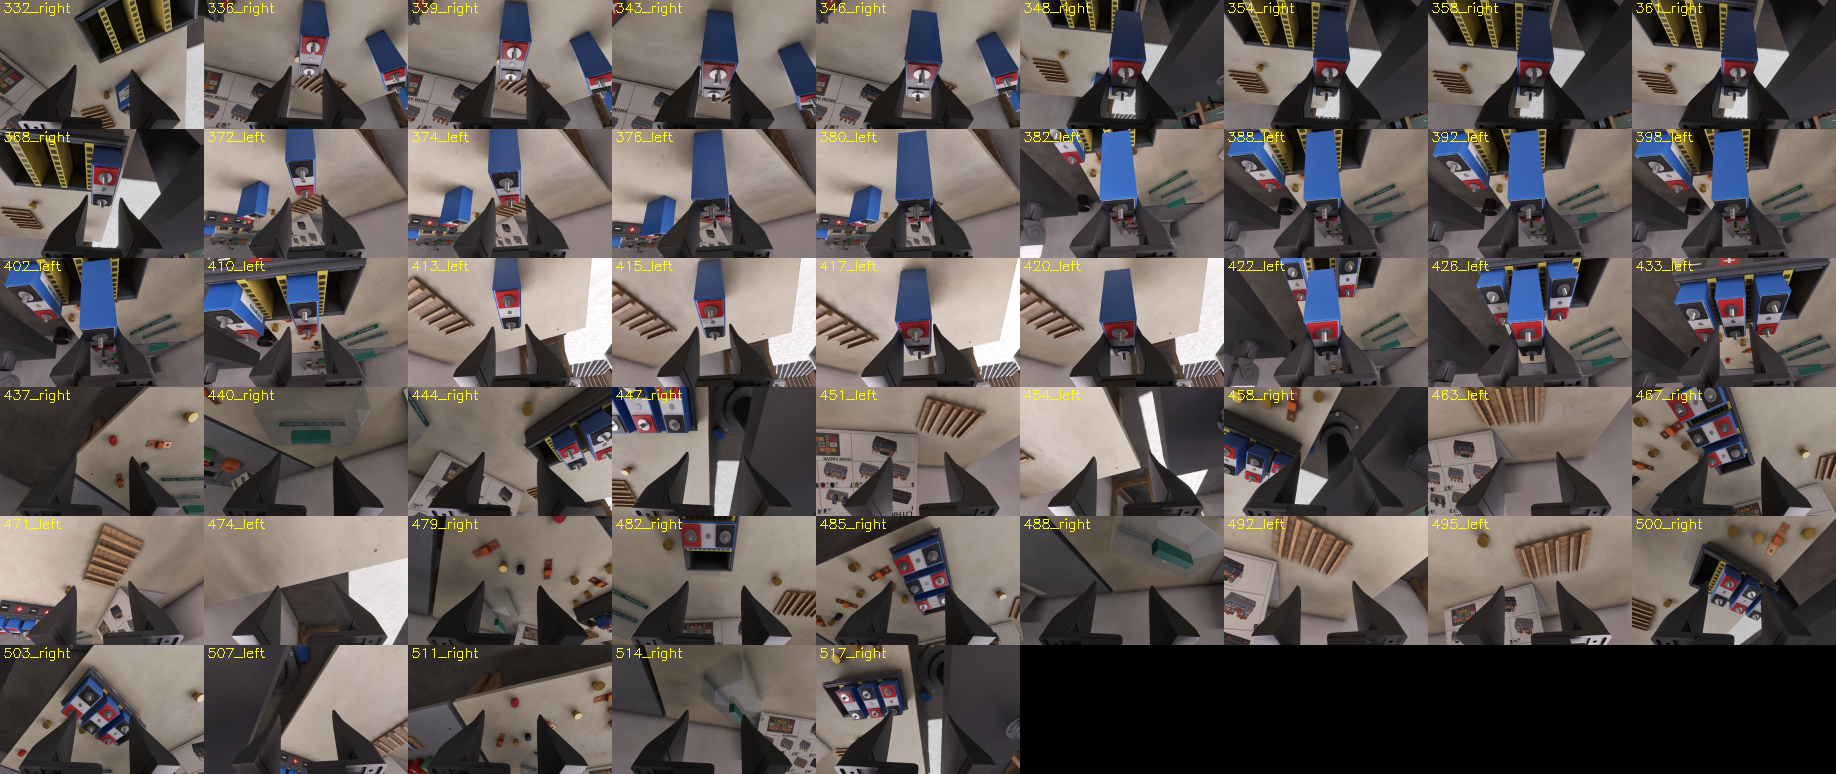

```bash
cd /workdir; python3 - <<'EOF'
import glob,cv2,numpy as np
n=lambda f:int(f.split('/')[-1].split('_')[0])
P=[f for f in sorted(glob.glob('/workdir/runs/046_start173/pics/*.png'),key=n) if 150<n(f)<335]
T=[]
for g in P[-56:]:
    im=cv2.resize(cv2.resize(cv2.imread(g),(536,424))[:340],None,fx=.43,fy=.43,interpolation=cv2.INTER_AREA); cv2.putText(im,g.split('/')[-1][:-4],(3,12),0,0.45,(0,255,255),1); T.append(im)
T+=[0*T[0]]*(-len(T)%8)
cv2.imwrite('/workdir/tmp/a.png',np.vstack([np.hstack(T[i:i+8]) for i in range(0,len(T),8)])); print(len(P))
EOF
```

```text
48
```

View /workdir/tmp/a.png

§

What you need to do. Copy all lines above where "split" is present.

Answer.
n=lambda f:int(f.split('/')[-1].split('_')[0])
    im=cv2.resize(cv2.resize(cv2.imread(g),(536,424))[:340],None,fx=.43,fy=.43,interpolation=cv2.INTER_AREA); cv2.putText(im,g.split('/')[-1][:-4],(3,12),0,0.45,(0,255,255),1); T.append(im)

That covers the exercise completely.